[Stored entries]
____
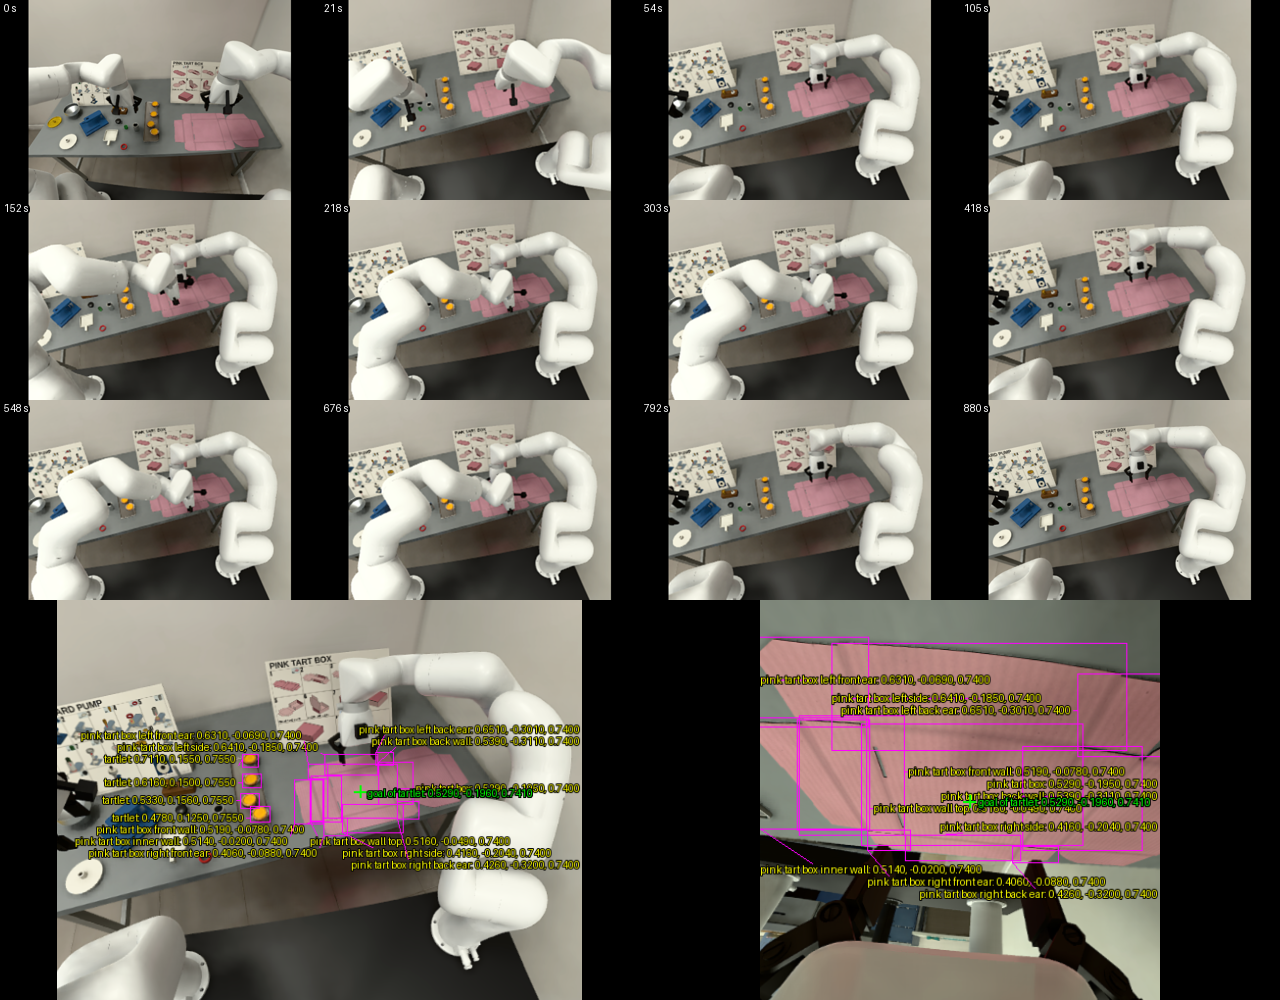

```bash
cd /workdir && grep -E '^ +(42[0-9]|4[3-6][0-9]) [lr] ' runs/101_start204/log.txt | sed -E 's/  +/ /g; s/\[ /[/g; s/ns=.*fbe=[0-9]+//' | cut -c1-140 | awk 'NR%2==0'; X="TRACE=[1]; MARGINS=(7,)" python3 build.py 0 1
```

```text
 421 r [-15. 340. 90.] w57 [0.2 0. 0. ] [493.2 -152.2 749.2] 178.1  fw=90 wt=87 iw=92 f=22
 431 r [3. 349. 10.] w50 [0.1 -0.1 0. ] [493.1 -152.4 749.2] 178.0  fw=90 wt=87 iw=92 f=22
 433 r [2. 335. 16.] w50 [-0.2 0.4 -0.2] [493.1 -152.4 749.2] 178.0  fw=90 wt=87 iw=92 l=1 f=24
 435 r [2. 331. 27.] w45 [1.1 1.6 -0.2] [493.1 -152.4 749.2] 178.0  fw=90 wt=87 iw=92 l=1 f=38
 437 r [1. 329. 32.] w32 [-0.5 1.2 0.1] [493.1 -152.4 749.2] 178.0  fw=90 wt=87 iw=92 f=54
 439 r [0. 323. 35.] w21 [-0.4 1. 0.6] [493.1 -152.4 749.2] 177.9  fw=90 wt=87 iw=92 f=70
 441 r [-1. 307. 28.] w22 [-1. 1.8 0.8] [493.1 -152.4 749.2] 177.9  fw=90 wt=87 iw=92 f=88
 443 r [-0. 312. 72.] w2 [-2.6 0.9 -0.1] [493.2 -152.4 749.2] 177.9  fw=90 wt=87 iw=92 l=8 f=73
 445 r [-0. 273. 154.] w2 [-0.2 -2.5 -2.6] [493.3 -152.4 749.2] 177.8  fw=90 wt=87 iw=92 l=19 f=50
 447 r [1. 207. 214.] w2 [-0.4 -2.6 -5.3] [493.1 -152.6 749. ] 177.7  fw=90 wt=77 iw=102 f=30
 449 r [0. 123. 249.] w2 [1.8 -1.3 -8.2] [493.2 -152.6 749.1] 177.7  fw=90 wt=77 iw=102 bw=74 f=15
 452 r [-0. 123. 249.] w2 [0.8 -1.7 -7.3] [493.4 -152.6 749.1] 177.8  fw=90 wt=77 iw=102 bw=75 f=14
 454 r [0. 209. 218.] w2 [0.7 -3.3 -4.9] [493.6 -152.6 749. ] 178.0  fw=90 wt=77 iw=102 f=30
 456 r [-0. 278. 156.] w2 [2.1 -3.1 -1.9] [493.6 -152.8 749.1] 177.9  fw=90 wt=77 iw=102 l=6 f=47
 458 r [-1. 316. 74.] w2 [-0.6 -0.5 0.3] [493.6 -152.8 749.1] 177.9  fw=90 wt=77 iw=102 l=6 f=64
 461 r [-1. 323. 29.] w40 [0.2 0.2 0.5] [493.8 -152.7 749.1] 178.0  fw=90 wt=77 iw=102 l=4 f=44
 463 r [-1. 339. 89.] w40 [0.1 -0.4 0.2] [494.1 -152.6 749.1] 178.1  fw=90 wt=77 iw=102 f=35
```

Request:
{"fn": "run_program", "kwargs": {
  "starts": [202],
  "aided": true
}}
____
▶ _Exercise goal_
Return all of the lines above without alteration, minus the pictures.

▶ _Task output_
```bash
cd /workdir && grep -E '^ +(42[0-9]|4[3-6][0-9]) [lr] ' runs/101_start204/log.txt | sed -E 's/  +/ /g; s/\[ /[/g; s/ns=.*fbe=[0-9]+//' | cut -c1-140 | awk 'NR%2==0'; X="TRACE=[1]; MARGINS=(7,)" python3 build.py 0 1
```

```text
 421 r [-15. 340. 90.] w57 [0.2 0. 0. ] [493.2 -152.2 749.2] 178.1  fw=90 wt=87 iw=92 f=22
 431 r [3. 349. 10.] w50 [0.1 -0.1 0. ] [493.1 -152.4 749.2] 178.0  fw=90 wt=87 iw=92 f=22
 433 r [2. 335. 16.] w50 [-0.2 0.4 -0.2] [493.1 -152.4 749.2] 178.0  fw=90 wt=87 iw=92 l=1 f=24
 435 r [2. 331. 27.] w45 [1.1 1.6 -0.2] [493.1 -152.4 749.2] 178.0  fw=90 wt=87 iw=92 l=1 f=38
 437 r [1. 329. 32.] w32 [-0.5 1.2 0.1] [493.1 -152.4 749.2] 178.0  fw=90 wt=87 iw=92 f=54
 439 r [0. 323. 35.] w21 [-0.4 1. 0.6] [493.1 -152.4 749.2] 177.9  fw=90 wt=87 iw=92 f=70
 441 r [-1. 307. 28.] w22 [-1. 1.8 0.8] [493.1 -152.4 749.2] 177.9  fw=90 wt=87 iw=92 f=88
 443 r [-0. 312. 72.] w2 [-2.6 0.9 -0.1] [493.2 -152.4 749.2] 177.9  fw=90 wt=87 iw=92 l=8 f=73
 445 r [-0. 273. 154.] w2 [-0.2 -2.5 -2.6] [493.3 -152.4 749.2] 177.8  fw=90 wt=87 iw=92 l=19 f=50
 447 r [1. 207. 214.] w2 [-0.4 -2.6 -5.3] [493.1 -152.6 749. ] 177.7  fw=90 wt=77 iw=102 f=30
 449 r [0. 123. 249.] w2 [1.8 -1.3 -8.2] [493.2 -152.6 749.1] 177.7  fw=90 wt=77 iw=102 bw=74 f=15
 452 r [-0. 123. 249.] w2 [0.8 -1.7 -7.3] [493.4 -152.6 749.1] 177.8  fw=90 wt=77 iw=102 bw=75 f=14
 454 r [0. 209. 218.] w2 [0.7 -3.3 -4.9] [493.6 -152.6 749. ] 178.0  fw=90 wt=77 iw=102 f=30
 456 r [-0. 278. 156.] w2 [2.1 -3.1 -1.9] [493.6 -152.8 749.1] 177.9  fw=90 wt=77 iw=102 l=6 f=47
 458 r [-1. 316. 74.] w2 [-0.6 -0.5 0.3] [493.6 -152.8 749.1] 177.9  fw=90 wt=77 iw=102 l=6 f=64
 461 r [-1. 323. 29.] w40 [0.2 0.2 0.5] [493.8 -152.7 749.1] 178.0  fw=90 wt=77 iw=102 l=4 f=44
 463 r [-1. 339. 89.] w40 [0.1 -0.4 0.2] [494.1 -152.6 749.1] 178.1  fw=90 wt=77 iw=102 f=35
```

Request:
{"fn": "run_program", "kwargs": {
  "starts": [202],
  "aided": true
}}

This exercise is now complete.